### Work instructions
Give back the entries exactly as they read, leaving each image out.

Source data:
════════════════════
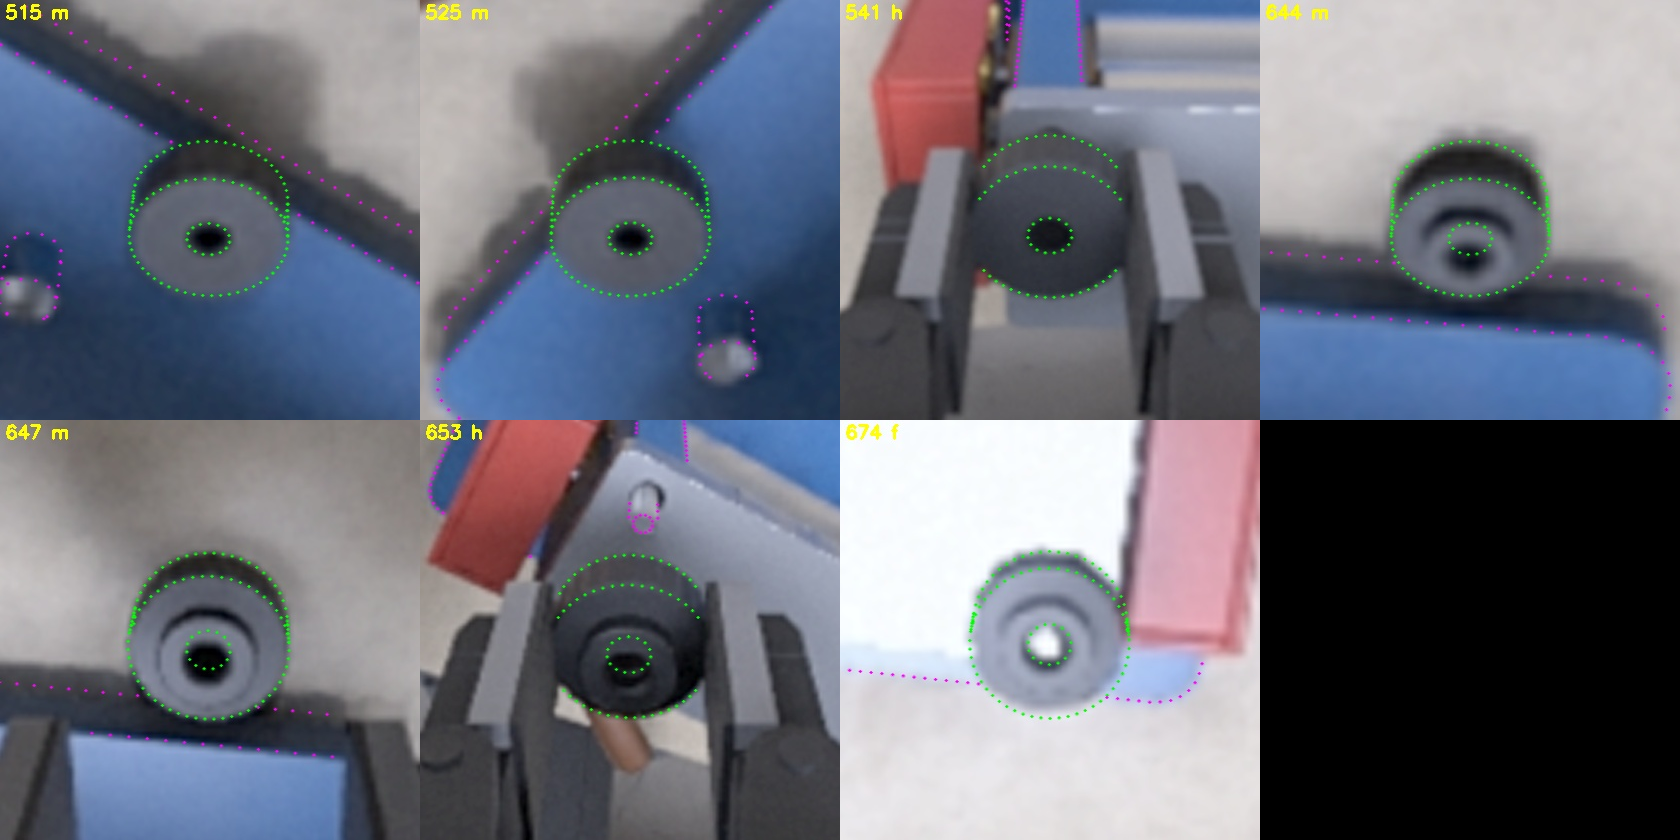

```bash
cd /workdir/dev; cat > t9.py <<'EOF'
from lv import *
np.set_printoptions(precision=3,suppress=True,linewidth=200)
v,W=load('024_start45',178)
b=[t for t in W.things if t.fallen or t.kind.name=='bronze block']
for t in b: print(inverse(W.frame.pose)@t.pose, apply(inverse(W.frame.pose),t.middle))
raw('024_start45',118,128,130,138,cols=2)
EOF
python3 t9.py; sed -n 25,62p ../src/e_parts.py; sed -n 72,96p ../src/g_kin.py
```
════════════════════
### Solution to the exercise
```bash
cd /workdir/dev; cat > t9.py <<'EOF'
from lv import *
np.set_printoptions(precision=3,suppress=True,linewidth=200)
v,W=load('024_start45',178)
b=[t for t in W.things if t.fallen or t.kind.name=='bronze block']
for t in b: print(inverse(W.frame.pose)@t.pose, apply(inverse(W.frame.pose),t.middle))
raw('024_start45',118,128,130,138,cols=2)
EOF
python3 t9.py; sed -n 25,62p ../src/e_parts.py; sed -n 72,96p ../src/g_kin.py
```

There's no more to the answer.